Applying the Law of Mass Action
Construct differential equations that model the following reactions. Be sure to define your state variables and rate constants.
- A + B → C
- Here A and B are the substrates that produce C at a rate of k_{1} only in a forward direction.
- d[A]/dt = -k_{1}[A]
- d[B]/dt = -k_{1}[B]
- d[C]/dt = k_{1}[A][B]
- A + B ↔ C
- A and B are once again substrates that produce C at a k_{2} in the forward direction but A and B are also produced from C at a k_{-1} rate in the backwards direction.
- d[A]/dt = -k_{2}[A]+k_{-1}[C]
- d[B]/dt = -k_{2}[B]+k_{-1}[C]
- d[C]/dt = k_{2}[A][B]-k_{-1}[C]
- A + B ↔ 2C
- A and B are again substrates that produce twice the concentration of C at a k_{3} in the forward direction but A and B are also produced from twice the concentration C at a k_{-2} rate in the backwards direction.

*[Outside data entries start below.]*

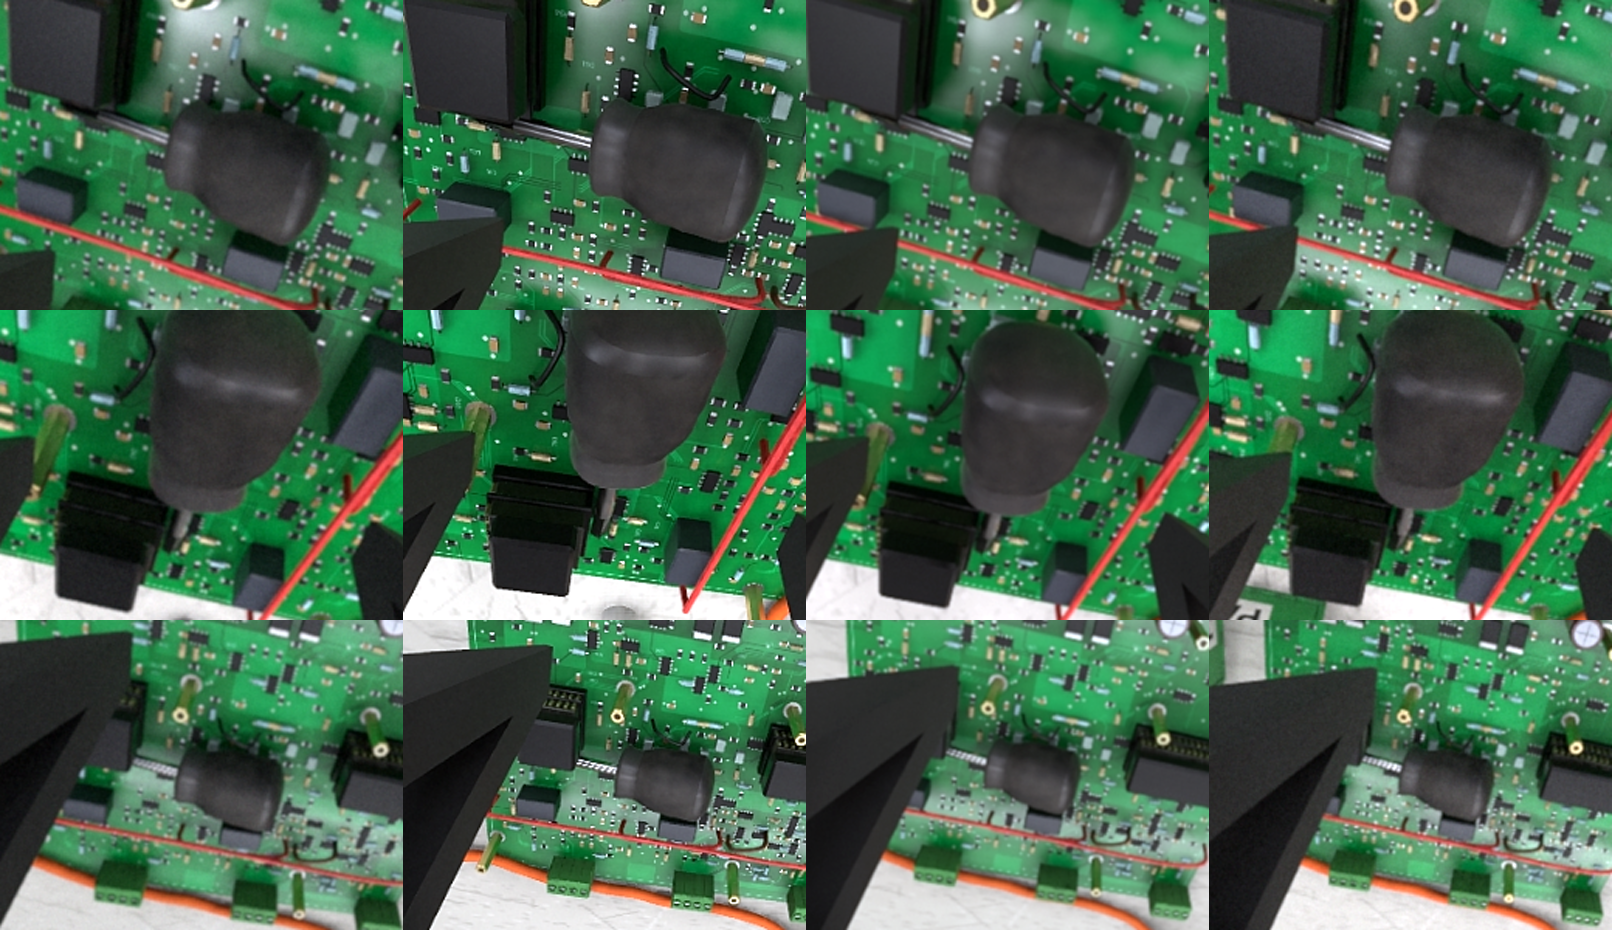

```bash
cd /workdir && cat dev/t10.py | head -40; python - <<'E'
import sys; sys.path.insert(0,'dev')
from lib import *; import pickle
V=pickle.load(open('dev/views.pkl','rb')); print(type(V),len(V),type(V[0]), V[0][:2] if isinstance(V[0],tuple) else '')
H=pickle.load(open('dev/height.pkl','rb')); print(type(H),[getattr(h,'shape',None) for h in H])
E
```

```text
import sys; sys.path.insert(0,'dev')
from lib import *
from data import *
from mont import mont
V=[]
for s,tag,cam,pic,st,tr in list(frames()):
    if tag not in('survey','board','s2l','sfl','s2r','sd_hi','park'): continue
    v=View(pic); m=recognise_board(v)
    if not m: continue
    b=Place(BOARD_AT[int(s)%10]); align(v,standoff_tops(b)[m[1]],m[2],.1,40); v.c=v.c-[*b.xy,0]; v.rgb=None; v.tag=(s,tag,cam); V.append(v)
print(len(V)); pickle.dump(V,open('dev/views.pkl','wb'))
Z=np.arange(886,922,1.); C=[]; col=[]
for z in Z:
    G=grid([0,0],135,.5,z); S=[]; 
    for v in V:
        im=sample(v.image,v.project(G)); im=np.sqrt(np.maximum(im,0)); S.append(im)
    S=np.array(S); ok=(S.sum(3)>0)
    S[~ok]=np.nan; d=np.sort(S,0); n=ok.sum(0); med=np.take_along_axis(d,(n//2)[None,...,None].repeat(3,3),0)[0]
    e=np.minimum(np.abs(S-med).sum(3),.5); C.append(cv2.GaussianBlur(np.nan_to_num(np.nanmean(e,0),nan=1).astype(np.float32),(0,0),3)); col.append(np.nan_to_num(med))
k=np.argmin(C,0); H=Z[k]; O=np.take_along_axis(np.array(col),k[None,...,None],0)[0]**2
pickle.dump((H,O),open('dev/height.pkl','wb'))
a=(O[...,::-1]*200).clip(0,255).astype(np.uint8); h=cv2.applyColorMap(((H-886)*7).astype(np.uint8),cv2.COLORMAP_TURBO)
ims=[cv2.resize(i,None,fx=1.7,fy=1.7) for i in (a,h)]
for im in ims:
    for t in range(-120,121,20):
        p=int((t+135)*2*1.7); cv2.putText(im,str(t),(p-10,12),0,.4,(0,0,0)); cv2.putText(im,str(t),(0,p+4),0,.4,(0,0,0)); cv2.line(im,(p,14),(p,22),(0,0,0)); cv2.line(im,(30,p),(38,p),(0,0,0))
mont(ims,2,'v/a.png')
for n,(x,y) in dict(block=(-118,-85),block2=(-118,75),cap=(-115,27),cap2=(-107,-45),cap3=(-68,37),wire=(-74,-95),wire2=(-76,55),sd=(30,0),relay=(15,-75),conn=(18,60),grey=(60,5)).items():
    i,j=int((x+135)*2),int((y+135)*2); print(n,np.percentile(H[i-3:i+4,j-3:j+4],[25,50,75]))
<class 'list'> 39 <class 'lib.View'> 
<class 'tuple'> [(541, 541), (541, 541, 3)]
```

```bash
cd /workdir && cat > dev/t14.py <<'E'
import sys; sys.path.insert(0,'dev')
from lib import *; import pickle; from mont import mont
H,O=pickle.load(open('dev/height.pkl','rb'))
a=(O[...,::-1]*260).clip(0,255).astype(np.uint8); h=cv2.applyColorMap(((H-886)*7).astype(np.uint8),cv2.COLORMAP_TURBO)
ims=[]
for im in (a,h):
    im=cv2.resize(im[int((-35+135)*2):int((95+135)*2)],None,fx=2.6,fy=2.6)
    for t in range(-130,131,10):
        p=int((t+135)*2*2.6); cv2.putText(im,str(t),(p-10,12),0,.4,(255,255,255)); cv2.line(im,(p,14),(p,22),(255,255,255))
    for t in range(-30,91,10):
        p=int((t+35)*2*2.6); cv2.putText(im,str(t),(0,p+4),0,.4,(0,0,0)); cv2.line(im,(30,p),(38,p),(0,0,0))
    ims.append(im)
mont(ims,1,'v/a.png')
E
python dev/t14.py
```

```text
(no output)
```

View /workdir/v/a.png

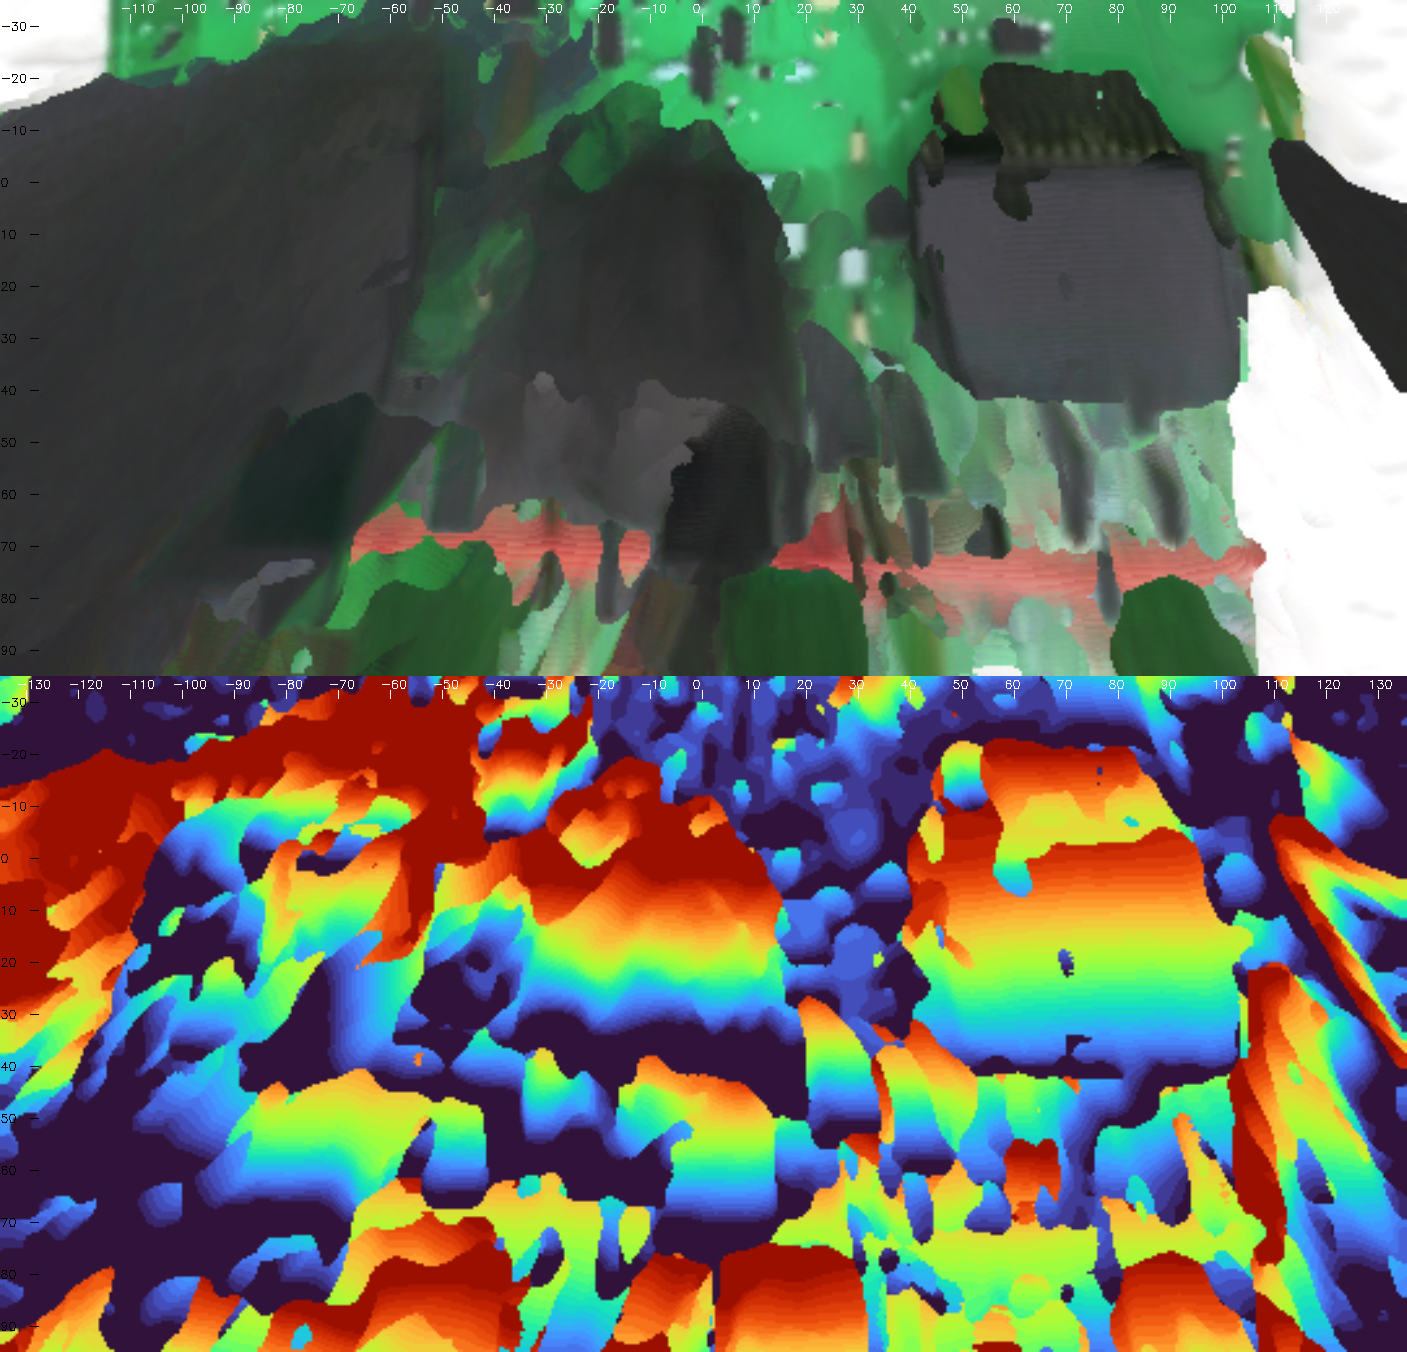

- d[A]/dt = -k_{3}[A]+k_{-2}[C]^{2}
- d[B]/dt = -k_{3}[B]+k_{-2}[C]^{2}
- d[C]/dt = k_{3}[A][B]-k_{-2}[C]^{2}
- 2A + 3B ↔ C+D
- With twice the concentration of A and three times the concentration B we see that produce C and D at a k_{4} in the forward direction but two times the concentration of A and three times the concentration of B are produced by the concentration of C and D in the backwards direction at a k_{-3}
- d[A]/dt = -k_{4}[A]^{2}+k_{-3}[C][D]
- d[B]/dt = -k_{4}[B]^{3}+k_{-3}[C][D]
- d[C]/dt = k_{4}[A]^{2}[B]^{3}-k_{-3}[C]
- d[D]/dt = k_{4}[A]^{2}[B]^{3}-k_{-3}[D]
Please note that the symbol ↔ is used to denote arrows (reactions) in both directions.
Simulating Reaction Kinetics
- Use the matlab code provided at my lionshare folder to study the simple reaction
- E + S ↔ ES → E + P
that we have studied in class. Set the parameters as follows:
- [S_{0}] = 1.0
- [E_{0}] = 0.2
- [ES_{0}] = 0.0
- [P_{0}] = 0.0
- k_{1} = 2.0
- k_{-1} = 0.0
- k_{2} = 10
Plot the output, and save the plot as an image.